Les développeurs et leurs relations avec les utilisateurs sont au cœur de cette méthode. Cette méthode peut sembler naturelle, mais elle réclame beaucoup de discipline et de communication. Il s’agit d’aller vite, sans perdre de vue la rigueur du codage et les fonctions finales de l’application. La grande force de XP est précisément sa simplicité, le fait qu’elle va à l’essentiel, selon un rythme qui reste constant et que tant les programmeurs que les utilisateurs pourraient poursuivre indéfiniment.
RUP, pour « Rational Unified Process »
RUP fut initialement élaborée par Rational Software, et plus particulièrement Philippe Kruchten. C’est une véritable méthode qui couvre l’ensemble du cycle de développement. Son étendue, son coût et sa lourdeur apparente la réservent pour les projets de taille assez importante. RUP fournit un cadre générique qu’il faut adapter à chaque application.
Moins « extrémiste » que XP, RUP donne en même temps une apparence plus rigoureuse, ce qui rassure certains utilisateurs habitués aux documentations exhaustives.
Crystal
Depuis les années 90, Alistair Cockburn est devenu le maître à penser des méthodologies de la famille Crystal. Les méthodes Crystal partagent avec XP l’orientation vers l’individu, mais le côté humain est abordé différemment. Crystal considère que les gens trouvent difficile de suivre un processus discipliné : plutôt que de leur imposer la rigueur du processus XP, Crystal explore les méthodologies les moins disciplinées et qui pourraient fonctionner, en favorisant la facilité d’exécution plutôt que la productivité.
FDD, pour « Feature Driven Development »
FDD a été développée par Jeff de Luca et par Peter Coad, un expert de l’orienté-objet. Comme toutes les méthodologies adaptatives, FDD se concentre sur des itérations courtes qui fournissent un résultat tangible sous la forme d’une fonctionnalité logicielle. Dans le cas de FDD, les itérations ont généralement une durée de deux semaines.
La conclusion
Le développement d’applications Web est fondamentalement « agile » dans son concept. Aussi, les méthodes de développements agiles y semblent bien adaptées, à la condition de disposer d’une équipe de développement suffisamment aguerrie à la pratique d’une telle méthode.

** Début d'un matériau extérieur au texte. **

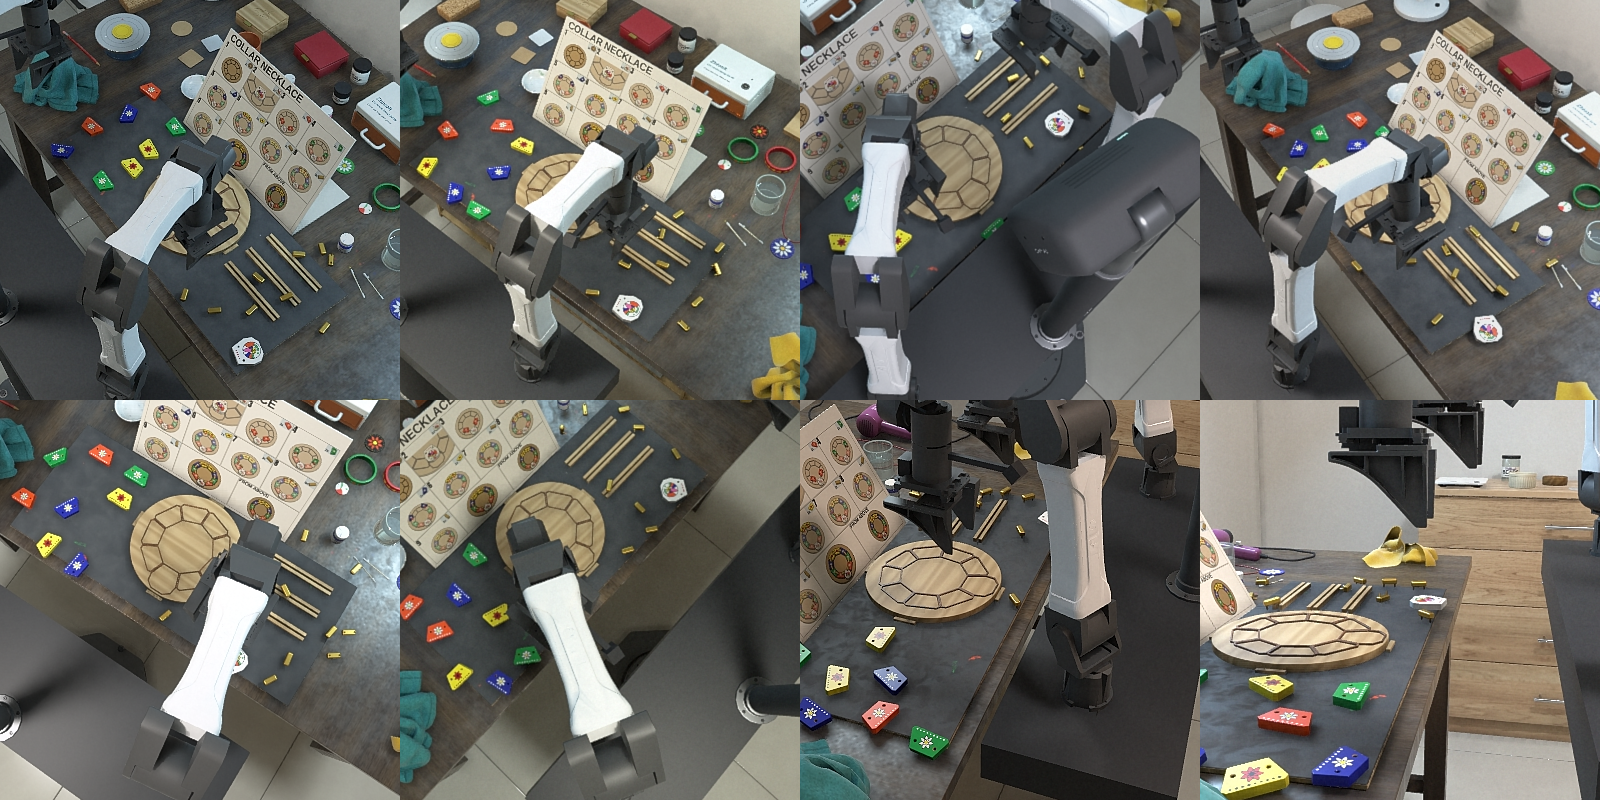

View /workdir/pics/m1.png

Mais attention à certains exégètes du Web qui pourraient se mettre à crier tout haut : « Pourquoi agile? Ne pourrait-on pas parler de développement 2.0? » Prudence avec la linguistique et le vocabulaire spécialisé! Une citation d’un texte de Jean-Pierre Wickoff, un spécialiste en la matière, pourrait être à propos : « […] Rappelons le principe du “nécessaire et suffisant ». En matière de projets, et plus particulièrement en ce qui concerne les développements informatiques, tout ce qui ne constitue pas la production d’un des composants utiles de l’application est une action parasite, aussi indispensable qu’elle puisse théoriquement paraître… »
Gérard Blanc est associé principal d’une firme conseil en gestion et en systèmes d’information.